Given that issuing a security in breach of the rules and regulations that apply to it can involve criminal penalties it is important to pay attention.
In March 2017, the Gambling Commission published a paper ‘Virtual currencies, eSports and social casino gaming – position paper’. It reiterated that digital currencies (sometimes referred to as cryptocurrencies) “which can be won, traded or sold can be converted into cash or exchanged for items of value, under gambling legislation they are considered money or money’s worth” . Any bets or games of chance offered using such a digital currency or token is therefore likely to constitute regulated gambling and an operator wishing to accept digital currency as a means of payments will need to ensure it holds the relevant licences to avoid committing offences under the Gambling Act 2005.
Further, any operator providing a social game (i.e. a game played online or on a mobile device with other players) needs to consider whether it needs a licence, which may depend on whether there is a prize of money or money’s worth. In paragraph 2.3 of the Gambling Commission’s ‘Social Gaming‘ paper it says: “[to] date, it has been accepted that winning additional spins/credits/tokens/chips (that can be acquired by the payment of real money) does not amount to a prize of money or money’s worth, which would make it licensable gambling”.
Regardless, one needs to be careful of how such gaming is structured. If not structured properly, some crypto-games which involve crypto-currency or tokens which are transferable and if chance is present, could be caught by gambling legislation. It is important therefore to obtain advice on this before launching a crypto-game or crypto-collectible.
- Anti-Money Laundering
In June 2018, the Fifth Anti-Money Laundering Directive (MLD5) was published. For the first time, we now have an EU definition of ‘virtual currency’: “A digital representation of value that is not issued or guaranteed by a central bank or a public authority, is not necessarily attached to a legally established currency and does not possess a legal status of currency or money, but is accepted by natural or legal persons as a means of exchange and which can be transferred, stored and traded electronically”.
The replacement of the previous term “payment” with “exchange” clearly widens the scope of the definition to bring tokens into play, and would therefore cover any coin or token issued through an ICO.
MLD5 defines virtual currency exchange platforms as “providers engaged in exchange services between virtual currencies and fiat currencies”. A fiat currency is a currency that a government has declared to be a form of legal tender often issued by central banks or public authorities, but is not backed by a physical commodity such as gold (e.g.

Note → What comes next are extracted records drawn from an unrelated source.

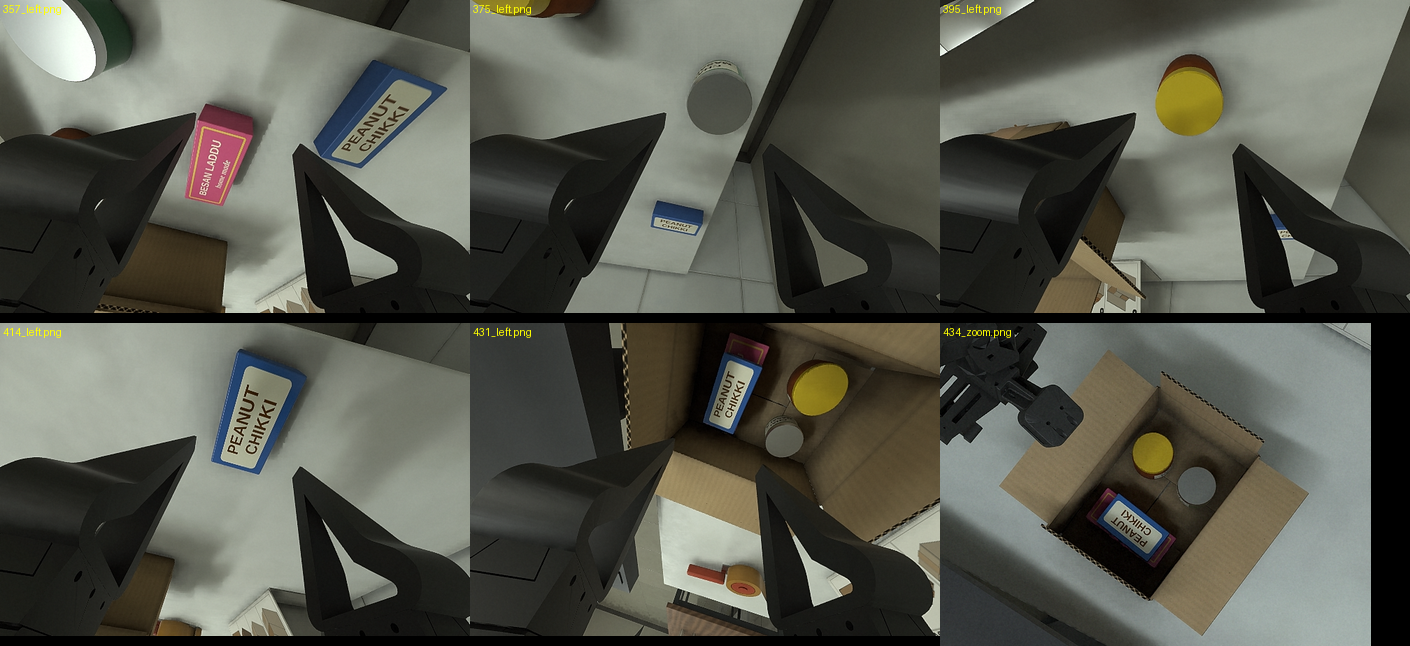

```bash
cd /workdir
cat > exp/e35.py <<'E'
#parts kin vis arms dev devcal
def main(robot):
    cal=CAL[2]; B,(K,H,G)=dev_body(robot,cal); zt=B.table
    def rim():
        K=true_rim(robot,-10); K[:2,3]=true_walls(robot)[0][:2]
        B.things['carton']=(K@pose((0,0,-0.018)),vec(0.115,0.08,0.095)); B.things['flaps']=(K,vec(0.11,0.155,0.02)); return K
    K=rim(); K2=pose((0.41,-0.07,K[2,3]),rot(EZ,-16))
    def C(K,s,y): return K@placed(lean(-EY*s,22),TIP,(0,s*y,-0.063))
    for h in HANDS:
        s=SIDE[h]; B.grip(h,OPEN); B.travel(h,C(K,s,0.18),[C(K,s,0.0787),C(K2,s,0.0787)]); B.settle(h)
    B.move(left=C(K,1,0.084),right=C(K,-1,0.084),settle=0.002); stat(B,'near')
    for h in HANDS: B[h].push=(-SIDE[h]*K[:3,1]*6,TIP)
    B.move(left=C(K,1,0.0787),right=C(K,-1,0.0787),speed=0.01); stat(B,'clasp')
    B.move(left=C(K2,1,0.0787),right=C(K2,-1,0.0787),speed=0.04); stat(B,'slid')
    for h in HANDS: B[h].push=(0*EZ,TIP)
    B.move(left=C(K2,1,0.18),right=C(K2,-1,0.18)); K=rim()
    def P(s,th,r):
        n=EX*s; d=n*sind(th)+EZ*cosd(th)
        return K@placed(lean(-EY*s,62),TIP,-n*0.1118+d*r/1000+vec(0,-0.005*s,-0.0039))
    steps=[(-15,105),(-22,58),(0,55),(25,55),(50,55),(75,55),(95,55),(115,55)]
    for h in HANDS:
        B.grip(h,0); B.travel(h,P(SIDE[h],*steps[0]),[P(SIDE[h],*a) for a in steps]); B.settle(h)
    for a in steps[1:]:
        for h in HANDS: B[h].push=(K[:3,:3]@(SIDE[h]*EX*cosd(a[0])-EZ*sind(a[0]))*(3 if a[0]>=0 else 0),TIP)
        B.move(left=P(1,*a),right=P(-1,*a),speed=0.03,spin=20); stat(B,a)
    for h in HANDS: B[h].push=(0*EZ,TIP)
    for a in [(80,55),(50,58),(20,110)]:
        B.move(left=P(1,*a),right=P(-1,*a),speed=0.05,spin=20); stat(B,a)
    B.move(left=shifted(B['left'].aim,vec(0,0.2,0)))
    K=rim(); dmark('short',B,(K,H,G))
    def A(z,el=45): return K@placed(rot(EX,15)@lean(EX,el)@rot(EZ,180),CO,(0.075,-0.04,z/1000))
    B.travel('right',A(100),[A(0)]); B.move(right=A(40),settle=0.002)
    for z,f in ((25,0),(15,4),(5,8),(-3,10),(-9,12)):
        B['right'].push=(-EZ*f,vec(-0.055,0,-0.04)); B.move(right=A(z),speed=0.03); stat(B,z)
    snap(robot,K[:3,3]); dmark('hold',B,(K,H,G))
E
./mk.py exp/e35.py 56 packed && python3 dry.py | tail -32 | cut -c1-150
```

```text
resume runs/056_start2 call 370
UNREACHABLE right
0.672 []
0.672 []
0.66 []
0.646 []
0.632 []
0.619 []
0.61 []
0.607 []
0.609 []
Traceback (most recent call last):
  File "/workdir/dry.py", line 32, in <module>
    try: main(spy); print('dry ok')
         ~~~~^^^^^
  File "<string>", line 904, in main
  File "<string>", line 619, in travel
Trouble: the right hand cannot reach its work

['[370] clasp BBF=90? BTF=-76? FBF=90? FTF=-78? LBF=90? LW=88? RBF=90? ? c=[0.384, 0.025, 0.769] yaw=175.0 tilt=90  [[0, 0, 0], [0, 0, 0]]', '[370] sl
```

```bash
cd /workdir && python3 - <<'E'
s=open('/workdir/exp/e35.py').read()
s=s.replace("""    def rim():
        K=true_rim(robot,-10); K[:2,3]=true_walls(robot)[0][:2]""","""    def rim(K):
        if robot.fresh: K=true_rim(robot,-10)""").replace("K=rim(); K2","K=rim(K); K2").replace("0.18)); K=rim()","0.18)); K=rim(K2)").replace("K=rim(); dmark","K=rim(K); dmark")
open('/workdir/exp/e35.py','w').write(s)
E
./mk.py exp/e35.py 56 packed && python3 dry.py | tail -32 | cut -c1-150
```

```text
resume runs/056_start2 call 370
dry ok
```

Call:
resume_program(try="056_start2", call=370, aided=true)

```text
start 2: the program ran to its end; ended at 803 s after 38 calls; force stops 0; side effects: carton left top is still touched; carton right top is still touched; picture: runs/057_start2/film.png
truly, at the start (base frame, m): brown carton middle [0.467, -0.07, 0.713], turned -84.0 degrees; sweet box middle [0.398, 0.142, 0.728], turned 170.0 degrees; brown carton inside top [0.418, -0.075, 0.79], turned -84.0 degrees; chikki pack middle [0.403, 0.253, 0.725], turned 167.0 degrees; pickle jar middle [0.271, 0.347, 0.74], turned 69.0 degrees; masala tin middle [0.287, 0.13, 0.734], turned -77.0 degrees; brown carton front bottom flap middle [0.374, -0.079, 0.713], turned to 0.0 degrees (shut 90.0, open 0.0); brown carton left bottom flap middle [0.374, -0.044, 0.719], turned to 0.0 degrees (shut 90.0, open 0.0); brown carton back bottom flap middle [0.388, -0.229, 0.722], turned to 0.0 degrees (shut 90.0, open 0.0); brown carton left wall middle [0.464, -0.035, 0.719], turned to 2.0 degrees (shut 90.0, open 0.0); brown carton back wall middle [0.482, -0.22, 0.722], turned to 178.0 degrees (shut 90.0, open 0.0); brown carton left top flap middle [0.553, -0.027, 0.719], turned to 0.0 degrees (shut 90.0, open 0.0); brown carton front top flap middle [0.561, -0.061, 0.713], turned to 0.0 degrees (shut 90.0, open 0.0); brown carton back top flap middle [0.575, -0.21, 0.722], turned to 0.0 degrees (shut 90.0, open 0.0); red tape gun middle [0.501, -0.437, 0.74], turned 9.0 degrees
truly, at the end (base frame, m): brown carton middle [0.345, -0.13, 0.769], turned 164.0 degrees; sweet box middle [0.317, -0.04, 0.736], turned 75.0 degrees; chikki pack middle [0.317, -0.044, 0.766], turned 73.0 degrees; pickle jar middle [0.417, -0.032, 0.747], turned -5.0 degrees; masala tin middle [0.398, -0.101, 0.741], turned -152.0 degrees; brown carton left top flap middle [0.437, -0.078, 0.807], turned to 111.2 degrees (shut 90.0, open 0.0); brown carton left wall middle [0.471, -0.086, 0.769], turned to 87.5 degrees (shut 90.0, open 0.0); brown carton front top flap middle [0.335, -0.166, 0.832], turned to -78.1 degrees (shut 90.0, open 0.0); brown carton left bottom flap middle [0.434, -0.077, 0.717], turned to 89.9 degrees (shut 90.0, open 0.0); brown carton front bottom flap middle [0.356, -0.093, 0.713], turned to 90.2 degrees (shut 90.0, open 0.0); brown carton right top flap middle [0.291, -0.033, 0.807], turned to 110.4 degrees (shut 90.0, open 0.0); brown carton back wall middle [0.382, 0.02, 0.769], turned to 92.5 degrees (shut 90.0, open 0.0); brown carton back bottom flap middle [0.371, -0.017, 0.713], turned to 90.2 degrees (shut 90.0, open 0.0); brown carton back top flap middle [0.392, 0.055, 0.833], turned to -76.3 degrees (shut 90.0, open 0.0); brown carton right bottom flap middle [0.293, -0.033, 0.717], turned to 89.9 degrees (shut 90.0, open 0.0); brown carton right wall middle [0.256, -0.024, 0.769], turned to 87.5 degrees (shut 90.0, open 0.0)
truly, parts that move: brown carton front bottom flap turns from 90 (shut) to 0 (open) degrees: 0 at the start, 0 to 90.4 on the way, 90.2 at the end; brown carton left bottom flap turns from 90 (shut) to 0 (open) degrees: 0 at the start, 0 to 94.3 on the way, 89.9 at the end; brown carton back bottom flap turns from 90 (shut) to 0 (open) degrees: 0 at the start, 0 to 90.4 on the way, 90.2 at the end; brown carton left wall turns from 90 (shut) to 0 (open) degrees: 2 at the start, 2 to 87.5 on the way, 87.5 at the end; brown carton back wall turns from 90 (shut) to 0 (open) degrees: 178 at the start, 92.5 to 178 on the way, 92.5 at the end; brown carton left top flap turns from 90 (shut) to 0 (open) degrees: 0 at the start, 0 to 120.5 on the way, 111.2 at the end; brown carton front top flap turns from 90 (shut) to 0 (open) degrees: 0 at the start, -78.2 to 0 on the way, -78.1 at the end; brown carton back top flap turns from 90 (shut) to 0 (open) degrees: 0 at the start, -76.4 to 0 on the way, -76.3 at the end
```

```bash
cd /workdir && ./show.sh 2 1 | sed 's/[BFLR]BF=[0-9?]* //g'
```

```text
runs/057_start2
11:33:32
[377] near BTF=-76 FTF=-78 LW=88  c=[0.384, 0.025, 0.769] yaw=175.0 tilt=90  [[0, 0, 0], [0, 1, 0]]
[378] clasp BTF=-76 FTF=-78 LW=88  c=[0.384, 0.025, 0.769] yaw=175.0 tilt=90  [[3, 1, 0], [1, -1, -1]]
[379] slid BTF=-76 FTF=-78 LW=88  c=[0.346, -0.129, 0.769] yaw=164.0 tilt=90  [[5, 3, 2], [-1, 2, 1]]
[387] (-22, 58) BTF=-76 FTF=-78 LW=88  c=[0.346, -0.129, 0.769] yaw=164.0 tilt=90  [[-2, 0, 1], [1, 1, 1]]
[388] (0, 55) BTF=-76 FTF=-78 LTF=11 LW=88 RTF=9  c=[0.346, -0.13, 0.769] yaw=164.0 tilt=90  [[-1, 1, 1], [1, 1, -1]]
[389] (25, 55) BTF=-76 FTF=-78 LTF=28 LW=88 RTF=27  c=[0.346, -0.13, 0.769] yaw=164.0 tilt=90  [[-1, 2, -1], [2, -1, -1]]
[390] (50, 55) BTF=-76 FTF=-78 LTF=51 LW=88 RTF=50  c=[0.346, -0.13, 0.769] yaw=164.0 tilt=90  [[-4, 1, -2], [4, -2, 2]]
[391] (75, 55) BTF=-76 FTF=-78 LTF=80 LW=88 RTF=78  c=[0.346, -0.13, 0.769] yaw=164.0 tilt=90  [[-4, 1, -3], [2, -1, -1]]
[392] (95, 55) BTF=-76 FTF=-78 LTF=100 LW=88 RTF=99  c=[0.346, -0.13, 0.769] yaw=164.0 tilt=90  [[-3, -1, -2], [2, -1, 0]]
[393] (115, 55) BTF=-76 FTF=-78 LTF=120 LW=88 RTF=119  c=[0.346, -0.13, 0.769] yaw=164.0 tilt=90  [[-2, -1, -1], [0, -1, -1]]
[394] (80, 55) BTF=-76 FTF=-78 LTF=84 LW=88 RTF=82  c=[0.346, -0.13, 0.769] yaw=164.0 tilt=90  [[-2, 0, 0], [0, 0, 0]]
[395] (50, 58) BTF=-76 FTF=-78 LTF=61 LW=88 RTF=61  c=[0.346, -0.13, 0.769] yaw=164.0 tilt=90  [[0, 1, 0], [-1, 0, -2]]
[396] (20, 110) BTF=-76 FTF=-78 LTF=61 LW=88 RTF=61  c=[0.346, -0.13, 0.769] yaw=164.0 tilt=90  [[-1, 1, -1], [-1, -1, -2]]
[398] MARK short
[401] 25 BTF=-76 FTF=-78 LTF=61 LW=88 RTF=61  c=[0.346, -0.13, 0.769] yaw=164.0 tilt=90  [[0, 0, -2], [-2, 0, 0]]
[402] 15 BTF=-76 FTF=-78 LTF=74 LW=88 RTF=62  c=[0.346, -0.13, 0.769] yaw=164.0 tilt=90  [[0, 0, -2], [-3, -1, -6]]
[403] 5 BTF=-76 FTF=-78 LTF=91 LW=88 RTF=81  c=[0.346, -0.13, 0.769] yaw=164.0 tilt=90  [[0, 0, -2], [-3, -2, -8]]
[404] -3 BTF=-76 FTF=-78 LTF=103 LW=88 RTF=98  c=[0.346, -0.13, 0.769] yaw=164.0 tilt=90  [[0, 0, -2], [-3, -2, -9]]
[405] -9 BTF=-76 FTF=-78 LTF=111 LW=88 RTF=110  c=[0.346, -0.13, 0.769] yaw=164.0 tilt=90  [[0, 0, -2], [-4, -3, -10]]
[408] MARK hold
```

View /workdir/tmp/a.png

US dollars).
On a literal reading, while MLD5 does not consider virtual currency exchange platforms that only offer pairs of coins or tokens (i.e. crypto-to crypto exchange services) to fall within the scope of MLD5, the changes in these definitions can only be the start of more regulation.

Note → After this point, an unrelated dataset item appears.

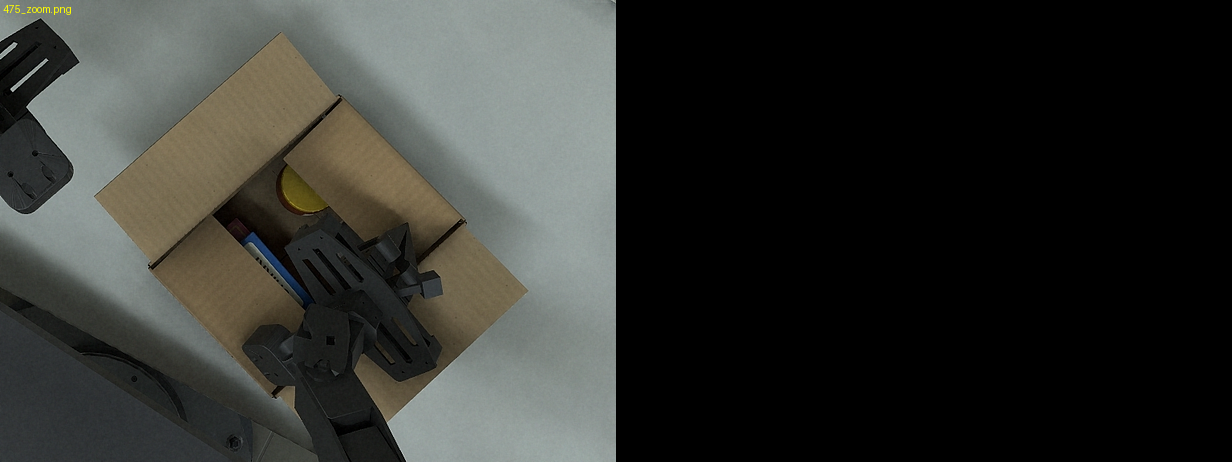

EU Member States have until 10 January 2020 to implement MLD5 into national law (i.e. after the UK intends to leave the EU, but during the proposed Brexit implementation period which may run until 31 December 2020). While it remains to be seen how the UK will choose to comply with MLD5 after Brexit, given the UK’s commitment to anti-money laundering and counter terrorist financing, it is likely that it will implement terms at least similar to MLD5 (and perhaps even before the implementation date).
So to sum that up…
Cryptocurrency is here to stay (for the moment, anyway). Anyone considering creating a game which involves crypto-currency or tokens which are transferable and if chance is present, could be caught by gambling legislation.